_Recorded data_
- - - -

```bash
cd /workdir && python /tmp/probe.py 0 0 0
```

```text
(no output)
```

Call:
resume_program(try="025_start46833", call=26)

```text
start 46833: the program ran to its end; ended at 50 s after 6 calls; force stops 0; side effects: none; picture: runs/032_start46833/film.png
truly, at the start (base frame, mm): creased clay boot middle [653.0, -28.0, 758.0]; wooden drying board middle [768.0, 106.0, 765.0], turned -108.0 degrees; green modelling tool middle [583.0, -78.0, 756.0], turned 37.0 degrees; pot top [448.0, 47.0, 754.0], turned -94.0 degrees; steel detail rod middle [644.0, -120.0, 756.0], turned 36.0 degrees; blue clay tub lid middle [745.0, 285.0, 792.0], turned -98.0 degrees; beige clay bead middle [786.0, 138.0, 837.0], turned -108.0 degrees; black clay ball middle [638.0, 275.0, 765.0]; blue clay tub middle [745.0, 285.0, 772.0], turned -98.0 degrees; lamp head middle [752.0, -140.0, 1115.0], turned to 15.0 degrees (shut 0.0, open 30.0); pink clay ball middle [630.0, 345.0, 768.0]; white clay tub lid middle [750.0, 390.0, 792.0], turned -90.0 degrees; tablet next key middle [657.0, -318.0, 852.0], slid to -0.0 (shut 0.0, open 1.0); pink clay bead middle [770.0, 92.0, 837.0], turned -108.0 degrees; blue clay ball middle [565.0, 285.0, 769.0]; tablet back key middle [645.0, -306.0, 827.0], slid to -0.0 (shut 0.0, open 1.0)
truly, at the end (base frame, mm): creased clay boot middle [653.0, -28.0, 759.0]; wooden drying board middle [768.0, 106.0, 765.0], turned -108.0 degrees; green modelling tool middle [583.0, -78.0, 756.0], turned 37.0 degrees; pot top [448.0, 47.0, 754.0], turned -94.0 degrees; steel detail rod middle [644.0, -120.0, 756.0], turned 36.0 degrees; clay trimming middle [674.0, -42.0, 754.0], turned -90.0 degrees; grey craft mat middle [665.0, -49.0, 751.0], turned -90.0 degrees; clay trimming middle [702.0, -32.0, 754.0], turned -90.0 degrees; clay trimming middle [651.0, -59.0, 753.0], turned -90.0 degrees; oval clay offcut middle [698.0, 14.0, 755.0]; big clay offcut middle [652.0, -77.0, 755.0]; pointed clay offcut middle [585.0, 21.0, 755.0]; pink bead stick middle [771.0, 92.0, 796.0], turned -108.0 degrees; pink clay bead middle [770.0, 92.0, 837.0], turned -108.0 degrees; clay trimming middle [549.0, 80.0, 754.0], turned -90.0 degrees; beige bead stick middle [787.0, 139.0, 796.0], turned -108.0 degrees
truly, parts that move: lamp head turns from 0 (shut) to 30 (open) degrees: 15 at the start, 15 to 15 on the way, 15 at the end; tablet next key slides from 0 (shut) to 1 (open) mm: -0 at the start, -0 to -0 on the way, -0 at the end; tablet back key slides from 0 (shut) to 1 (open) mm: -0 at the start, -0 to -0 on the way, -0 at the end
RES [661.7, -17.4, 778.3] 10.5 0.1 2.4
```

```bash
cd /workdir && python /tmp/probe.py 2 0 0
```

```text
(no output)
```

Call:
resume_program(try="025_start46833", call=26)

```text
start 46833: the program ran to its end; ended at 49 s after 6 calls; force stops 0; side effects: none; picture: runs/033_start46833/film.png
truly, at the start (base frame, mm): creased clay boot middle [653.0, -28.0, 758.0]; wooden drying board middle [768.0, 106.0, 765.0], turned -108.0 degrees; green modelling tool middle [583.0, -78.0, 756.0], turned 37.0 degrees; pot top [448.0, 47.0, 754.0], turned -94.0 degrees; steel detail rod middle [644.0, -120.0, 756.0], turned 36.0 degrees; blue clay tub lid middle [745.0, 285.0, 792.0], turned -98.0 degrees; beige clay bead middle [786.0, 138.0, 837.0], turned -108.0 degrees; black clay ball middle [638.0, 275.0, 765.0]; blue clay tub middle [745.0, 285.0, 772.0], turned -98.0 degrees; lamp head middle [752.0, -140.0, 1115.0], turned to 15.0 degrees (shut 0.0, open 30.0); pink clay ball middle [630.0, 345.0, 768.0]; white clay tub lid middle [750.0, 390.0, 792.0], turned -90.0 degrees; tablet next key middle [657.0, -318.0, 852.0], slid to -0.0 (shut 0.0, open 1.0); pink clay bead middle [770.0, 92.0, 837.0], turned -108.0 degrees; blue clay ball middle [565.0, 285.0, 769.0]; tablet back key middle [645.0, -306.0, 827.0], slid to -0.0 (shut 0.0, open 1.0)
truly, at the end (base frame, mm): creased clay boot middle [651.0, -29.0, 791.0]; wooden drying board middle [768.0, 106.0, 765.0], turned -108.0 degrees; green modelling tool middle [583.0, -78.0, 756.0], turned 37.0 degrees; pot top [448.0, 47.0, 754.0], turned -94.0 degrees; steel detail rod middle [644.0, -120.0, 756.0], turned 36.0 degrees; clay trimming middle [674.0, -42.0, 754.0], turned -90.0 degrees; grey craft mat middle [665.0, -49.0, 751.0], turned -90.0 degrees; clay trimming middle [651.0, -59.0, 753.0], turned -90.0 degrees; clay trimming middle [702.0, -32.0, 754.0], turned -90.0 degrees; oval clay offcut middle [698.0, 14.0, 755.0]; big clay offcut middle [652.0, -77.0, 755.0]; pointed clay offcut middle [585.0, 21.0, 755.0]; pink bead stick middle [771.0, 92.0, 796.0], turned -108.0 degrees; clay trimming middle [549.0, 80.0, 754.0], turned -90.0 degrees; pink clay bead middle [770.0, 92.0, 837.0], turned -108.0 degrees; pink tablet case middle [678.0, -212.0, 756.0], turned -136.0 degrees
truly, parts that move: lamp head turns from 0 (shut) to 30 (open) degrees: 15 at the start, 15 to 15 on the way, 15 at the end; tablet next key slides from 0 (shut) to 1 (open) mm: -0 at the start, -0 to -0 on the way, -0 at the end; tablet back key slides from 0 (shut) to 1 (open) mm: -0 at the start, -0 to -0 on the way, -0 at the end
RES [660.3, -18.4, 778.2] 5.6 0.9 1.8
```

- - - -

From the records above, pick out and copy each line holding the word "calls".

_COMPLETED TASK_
start 46833: the program ran to its end; ended at 50 s after 6 calls; force stops 0; side effects: none; picture: runs/032_start46833/film.png
start 46833: the program ran to its end; ended at 49 s after 6 calls; force stops 0; side effects: none; picture: runs/033_start46833/film.png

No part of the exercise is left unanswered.